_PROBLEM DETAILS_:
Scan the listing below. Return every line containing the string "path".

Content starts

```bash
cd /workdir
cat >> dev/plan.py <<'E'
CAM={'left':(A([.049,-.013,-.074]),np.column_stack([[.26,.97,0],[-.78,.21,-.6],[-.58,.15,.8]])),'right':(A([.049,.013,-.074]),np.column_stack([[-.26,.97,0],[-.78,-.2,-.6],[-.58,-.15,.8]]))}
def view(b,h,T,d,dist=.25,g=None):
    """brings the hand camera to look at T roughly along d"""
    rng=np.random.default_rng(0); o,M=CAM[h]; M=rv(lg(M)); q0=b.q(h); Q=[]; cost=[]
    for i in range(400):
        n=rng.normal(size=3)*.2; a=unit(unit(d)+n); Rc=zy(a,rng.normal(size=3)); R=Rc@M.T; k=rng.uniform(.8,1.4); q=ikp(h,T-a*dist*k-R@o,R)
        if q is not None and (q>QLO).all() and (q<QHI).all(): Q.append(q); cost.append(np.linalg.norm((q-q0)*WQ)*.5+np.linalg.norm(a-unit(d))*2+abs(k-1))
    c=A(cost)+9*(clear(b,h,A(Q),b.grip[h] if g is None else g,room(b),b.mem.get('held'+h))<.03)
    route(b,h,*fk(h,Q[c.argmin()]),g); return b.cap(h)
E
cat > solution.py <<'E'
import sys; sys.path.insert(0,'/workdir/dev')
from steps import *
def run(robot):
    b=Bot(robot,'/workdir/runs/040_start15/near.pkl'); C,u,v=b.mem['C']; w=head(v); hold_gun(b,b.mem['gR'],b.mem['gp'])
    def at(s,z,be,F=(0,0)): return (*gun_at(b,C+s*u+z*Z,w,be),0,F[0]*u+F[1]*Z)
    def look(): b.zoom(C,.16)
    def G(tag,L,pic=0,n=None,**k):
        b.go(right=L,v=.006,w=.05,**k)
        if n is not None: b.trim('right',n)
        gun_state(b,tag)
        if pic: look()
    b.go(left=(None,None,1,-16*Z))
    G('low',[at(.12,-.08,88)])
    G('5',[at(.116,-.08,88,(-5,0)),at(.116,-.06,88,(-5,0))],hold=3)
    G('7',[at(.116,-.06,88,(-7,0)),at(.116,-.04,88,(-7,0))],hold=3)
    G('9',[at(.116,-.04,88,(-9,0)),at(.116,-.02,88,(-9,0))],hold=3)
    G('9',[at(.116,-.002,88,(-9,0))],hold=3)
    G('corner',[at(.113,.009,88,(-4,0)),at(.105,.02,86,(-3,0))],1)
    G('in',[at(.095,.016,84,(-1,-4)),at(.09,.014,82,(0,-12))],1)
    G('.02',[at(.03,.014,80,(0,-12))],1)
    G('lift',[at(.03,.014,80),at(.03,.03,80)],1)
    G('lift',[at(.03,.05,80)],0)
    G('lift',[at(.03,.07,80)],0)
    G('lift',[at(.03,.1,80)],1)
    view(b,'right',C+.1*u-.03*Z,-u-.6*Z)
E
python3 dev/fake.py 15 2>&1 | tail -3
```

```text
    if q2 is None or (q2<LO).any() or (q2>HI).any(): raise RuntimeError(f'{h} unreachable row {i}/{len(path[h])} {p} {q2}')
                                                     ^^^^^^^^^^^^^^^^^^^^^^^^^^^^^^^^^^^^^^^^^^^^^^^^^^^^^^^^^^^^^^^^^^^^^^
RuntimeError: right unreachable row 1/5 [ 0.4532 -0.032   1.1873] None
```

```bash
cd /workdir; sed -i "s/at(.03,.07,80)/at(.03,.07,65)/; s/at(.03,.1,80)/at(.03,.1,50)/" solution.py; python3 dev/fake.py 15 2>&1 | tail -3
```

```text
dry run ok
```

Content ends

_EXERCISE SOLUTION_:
import sys; sys.path.insert(0,'/workdir/dev')
    if q2 is None or (q2<LO).any() or (q2>HI).any(): raise RuntimeError(f'{h} unreachable row {i}/{len(path[h])} {p} {q2}')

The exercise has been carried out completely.